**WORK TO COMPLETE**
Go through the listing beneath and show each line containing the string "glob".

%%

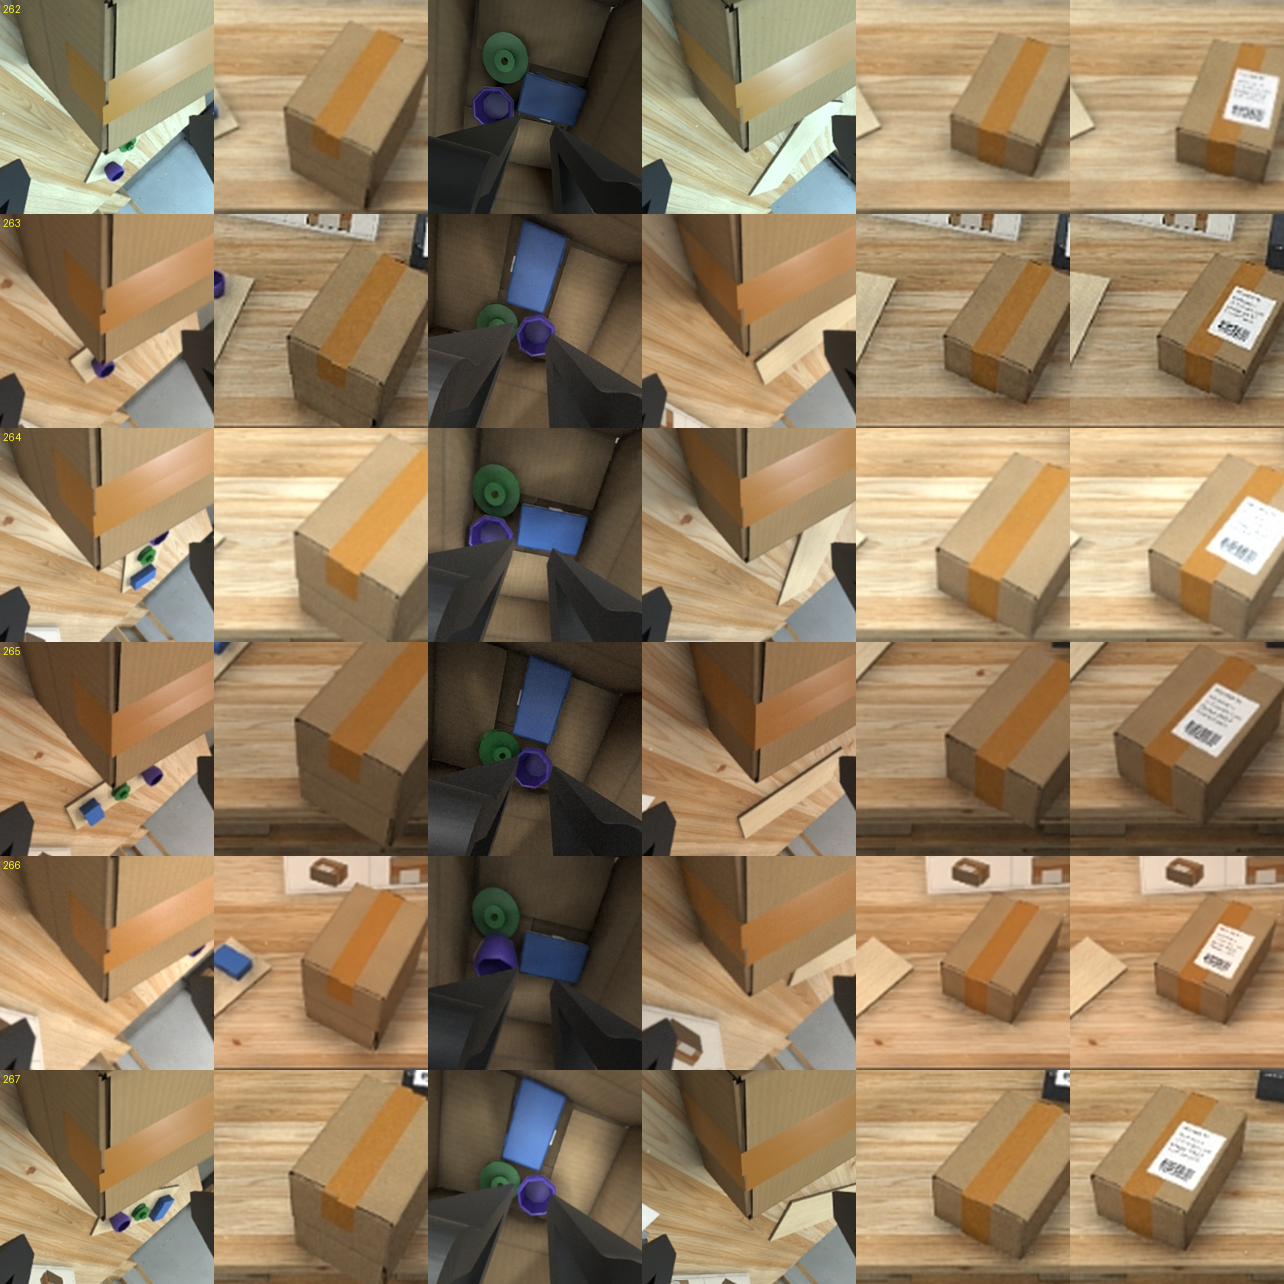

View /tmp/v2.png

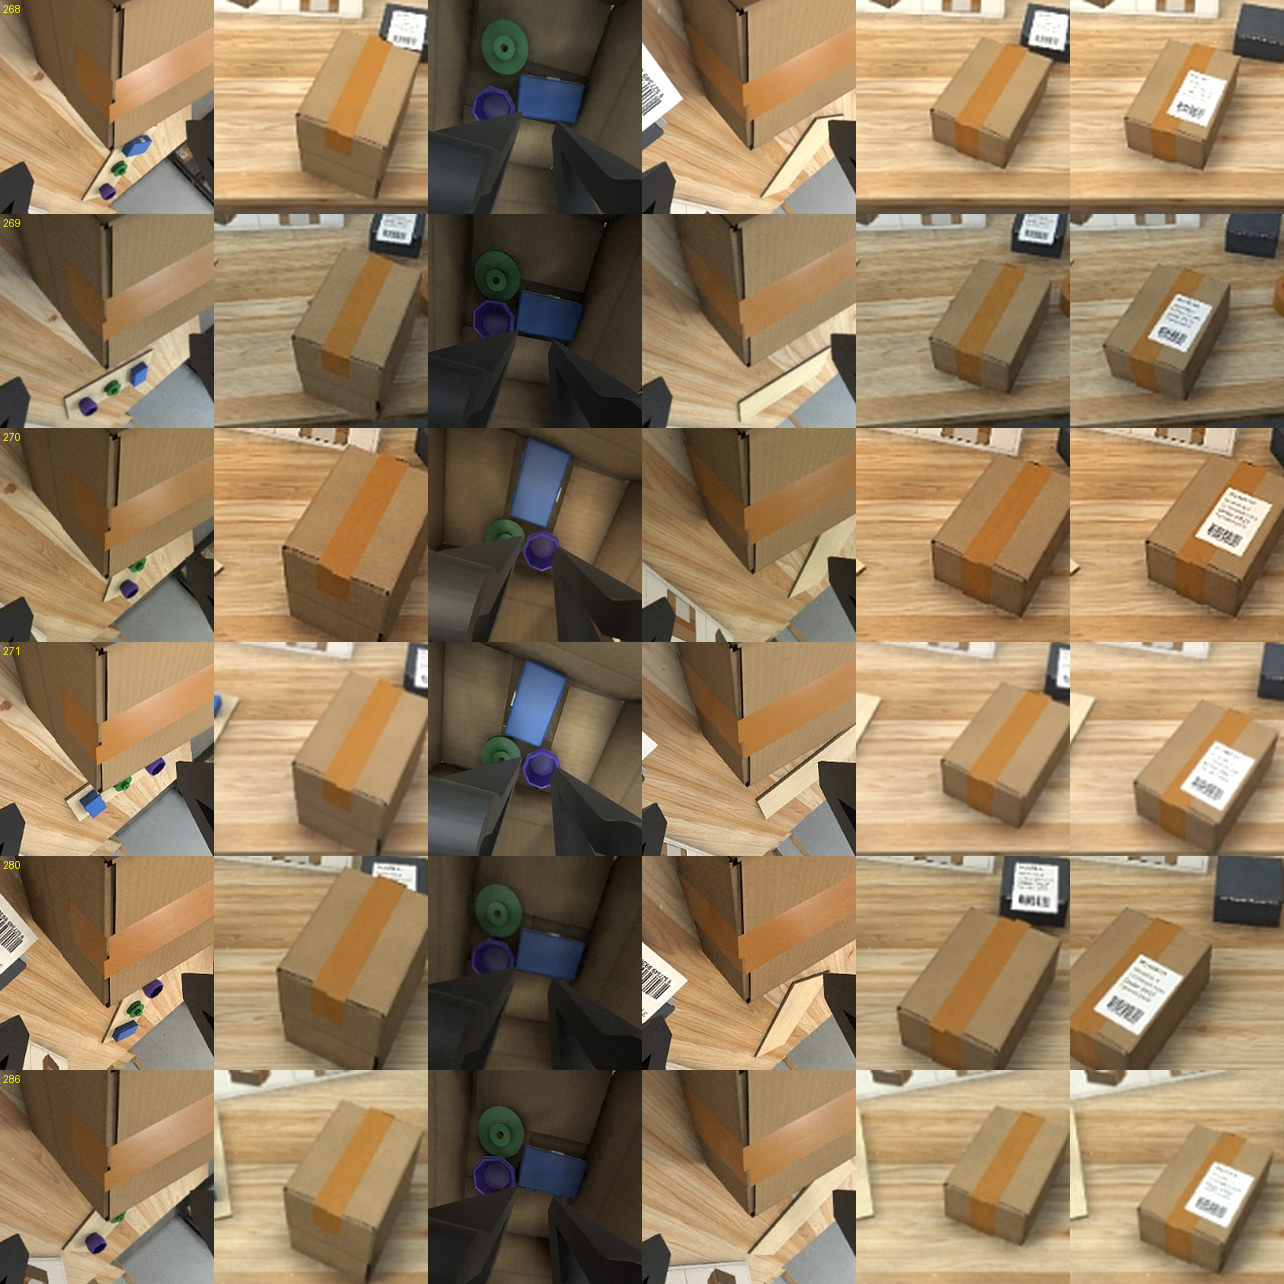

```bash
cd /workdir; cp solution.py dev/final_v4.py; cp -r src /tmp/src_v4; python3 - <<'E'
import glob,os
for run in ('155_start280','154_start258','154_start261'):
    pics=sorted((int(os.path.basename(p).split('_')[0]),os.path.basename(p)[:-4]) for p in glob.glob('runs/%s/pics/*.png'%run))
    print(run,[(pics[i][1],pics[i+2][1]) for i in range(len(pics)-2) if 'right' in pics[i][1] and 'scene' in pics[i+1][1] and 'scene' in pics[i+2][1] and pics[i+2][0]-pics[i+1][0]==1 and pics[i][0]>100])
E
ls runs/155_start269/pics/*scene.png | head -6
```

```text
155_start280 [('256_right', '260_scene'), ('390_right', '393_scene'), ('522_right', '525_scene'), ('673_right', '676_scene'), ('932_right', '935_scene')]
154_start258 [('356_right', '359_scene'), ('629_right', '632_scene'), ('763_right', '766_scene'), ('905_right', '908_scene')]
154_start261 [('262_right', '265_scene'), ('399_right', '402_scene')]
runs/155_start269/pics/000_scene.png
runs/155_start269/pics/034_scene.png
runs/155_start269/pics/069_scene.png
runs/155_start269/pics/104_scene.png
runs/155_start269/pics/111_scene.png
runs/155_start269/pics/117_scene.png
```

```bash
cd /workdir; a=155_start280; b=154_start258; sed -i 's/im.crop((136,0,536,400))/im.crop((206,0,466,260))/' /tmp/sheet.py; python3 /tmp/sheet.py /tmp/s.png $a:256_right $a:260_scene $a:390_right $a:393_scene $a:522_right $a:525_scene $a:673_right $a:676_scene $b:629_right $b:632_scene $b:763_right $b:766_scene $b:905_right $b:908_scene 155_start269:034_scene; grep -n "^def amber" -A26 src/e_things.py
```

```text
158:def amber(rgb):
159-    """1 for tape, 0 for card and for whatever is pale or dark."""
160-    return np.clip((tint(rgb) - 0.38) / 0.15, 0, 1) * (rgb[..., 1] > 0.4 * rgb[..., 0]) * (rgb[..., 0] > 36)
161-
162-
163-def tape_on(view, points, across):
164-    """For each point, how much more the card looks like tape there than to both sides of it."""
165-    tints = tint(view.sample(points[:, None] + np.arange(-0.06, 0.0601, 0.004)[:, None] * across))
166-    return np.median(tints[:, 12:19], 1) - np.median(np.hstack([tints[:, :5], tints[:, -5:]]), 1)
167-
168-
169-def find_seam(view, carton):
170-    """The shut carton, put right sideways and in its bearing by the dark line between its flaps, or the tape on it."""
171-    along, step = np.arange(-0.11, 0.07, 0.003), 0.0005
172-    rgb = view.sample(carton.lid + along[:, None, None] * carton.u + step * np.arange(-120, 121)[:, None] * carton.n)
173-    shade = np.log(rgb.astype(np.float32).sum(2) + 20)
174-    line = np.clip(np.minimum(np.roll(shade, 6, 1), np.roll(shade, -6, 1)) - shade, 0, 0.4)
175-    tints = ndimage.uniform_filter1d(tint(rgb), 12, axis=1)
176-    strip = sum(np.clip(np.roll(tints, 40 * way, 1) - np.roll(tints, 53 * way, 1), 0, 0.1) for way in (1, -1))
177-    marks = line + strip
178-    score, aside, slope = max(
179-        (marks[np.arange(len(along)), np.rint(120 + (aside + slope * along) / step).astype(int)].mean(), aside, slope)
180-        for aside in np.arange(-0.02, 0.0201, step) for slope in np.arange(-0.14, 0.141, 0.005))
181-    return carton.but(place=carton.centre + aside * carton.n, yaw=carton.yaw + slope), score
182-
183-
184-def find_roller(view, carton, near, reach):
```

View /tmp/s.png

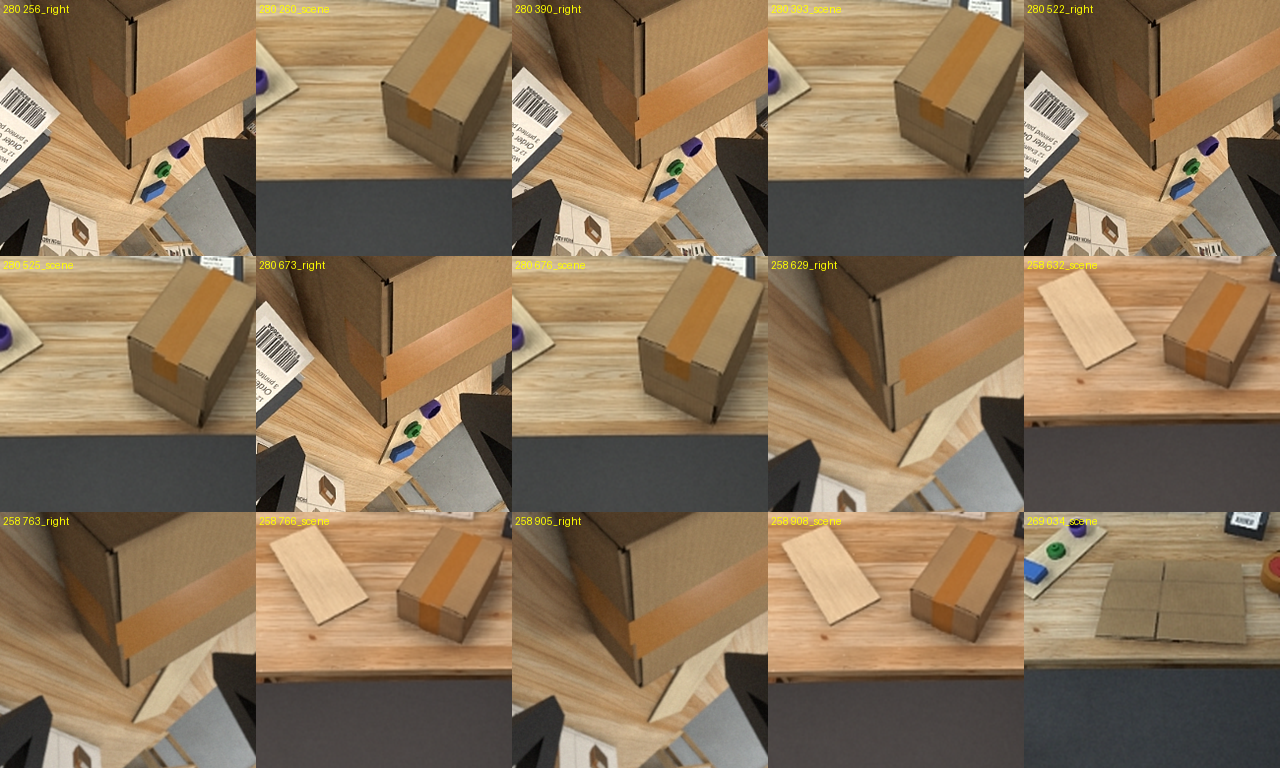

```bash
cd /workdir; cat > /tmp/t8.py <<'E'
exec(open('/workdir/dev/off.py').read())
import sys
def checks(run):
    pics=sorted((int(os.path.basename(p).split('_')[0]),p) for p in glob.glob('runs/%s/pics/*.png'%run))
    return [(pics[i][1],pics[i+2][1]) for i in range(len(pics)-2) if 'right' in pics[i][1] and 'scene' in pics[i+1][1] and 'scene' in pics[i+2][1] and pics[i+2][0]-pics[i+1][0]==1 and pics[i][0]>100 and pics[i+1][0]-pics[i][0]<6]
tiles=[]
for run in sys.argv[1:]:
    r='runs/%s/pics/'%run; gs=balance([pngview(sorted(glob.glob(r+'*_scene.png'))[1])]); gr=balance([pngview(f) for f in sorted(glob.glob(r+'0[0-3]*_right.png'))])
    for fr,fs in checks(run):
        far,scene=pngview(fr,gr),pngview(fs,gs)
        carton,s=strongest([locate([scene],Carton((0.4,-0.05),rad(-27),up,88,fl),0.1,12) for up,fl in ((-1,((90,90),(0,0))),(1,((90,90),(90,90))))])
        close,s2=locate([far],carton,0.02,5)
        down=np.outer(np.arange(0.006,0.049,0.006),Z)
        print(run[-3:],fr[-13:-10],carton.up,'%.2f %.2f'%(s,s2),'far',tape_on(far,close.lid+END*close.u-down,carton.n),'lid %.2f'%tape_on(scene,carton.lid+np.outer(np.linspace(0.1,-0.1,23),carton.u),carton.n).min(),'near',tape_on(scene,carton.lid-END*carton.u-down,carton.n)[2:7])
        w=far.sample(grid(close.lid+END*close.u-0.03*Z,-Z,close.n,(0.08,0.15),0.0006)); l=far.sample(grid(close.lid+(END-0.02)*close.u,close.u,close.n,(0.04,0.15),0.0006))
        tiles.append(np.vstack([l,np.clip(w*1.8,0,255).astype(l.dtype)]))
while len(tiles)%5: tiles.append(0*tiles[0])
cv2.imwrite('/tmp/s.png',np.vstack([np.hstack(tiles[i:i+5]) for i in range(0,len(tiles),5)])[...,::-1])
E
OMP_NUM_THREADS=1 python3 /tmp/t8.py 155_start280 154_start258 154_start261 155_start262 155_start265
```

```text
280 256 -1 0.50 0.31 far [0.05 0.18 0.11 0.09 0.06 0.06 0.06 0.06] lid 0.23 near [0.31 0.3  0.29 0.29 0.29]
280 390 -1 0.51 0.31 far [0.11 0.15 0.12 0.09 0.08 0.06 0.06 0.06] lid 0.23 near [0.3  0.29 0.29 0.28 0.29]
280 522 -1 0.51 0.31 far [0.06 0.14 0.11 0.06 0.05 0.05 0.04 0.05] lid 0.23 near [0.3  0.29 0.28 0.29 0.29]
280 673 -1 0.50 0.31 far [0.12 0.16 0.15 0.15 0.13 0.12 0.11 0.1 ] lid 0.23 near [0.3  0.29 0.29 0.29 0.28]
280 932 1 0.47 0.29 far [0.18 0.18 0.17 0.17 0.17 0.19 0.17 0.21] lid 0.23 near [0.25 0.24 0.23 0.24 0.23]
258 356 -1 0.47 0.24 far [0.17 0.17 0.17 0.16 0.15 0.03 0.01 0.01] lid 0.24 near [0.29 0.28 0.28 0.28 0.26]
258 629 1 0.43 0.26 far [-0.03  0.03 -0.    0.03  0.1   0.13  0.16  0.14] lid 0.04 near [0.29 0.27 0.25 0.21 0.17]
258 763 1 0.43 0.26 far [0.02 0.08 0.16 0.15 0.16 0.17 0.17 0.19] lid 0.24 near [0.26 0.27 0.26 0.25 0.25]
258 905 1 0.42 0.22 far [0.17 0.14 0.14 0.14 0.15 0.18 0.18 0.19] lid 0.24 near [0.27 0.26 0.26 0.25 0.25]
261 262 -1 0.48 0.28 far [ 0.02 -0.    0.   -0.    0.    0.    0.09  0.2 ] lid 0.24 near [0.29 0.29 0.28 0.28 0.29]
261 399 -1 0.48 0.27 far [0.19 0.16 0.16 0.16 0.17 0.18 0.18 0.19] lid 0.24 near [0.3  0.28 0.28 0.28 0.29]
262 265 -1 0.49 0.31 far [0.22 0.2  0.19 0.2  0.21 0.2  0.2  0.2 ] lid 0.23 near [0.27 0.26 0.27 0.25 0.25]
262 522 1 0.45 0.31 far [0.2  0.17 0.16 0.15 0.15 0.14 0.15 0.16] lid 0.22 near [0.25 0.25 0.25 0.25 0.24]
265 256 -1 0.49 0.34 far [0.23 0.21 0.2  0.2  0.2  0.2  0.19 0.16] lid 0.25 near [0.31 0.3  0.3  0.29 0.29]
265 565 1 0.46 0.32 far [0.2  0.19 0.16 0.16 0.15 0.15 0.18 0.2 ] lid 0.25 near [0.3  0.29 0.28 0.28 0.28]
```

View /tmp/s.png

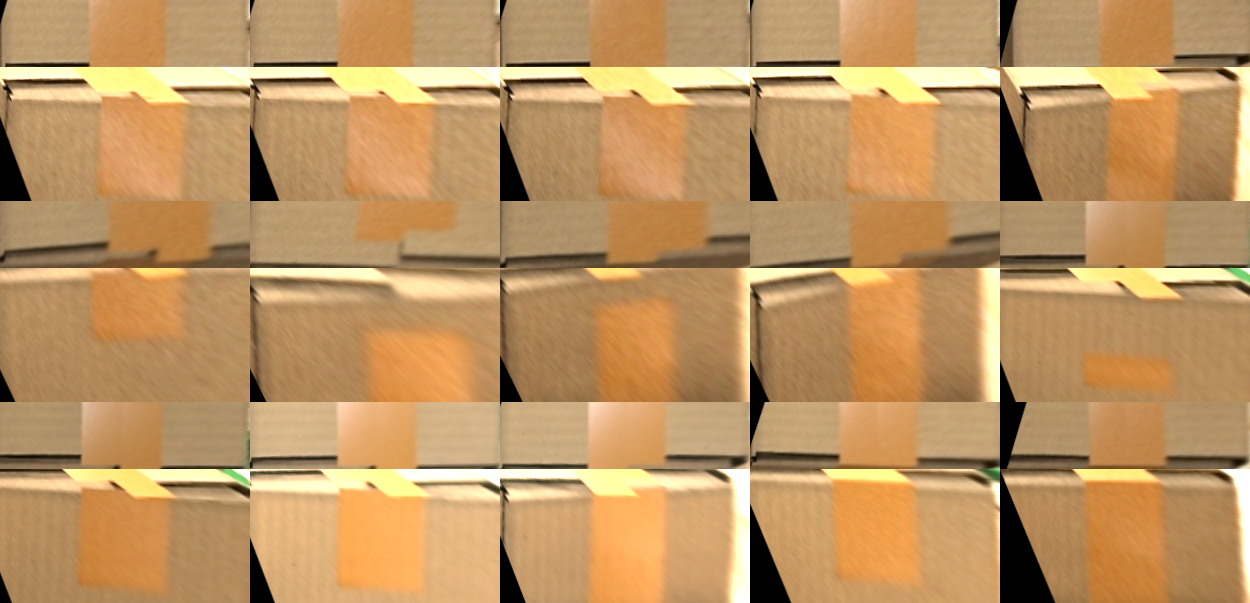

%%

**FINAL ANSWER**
import glob,os
    pics=sorted((int(os.path.basename(p).split('_')[0]),os.path.basename(p)[:-4]) for p in glob.glob('runs/%s/pics/*.png'%run))
    pics=sorted((int(os.path.basename(p).split('_')[0]),p) for p in glob.glob('runs/%s/pics/*.png'%run))
    r='runs/%s/pics/'%run; gs=balance([pngview(sorted(glob.glob(r+'*_scene.png'))[1])]); gr=balance([pngview(f) for f in sorted(glob.glob(r+'0[0-3]*_right.png'))])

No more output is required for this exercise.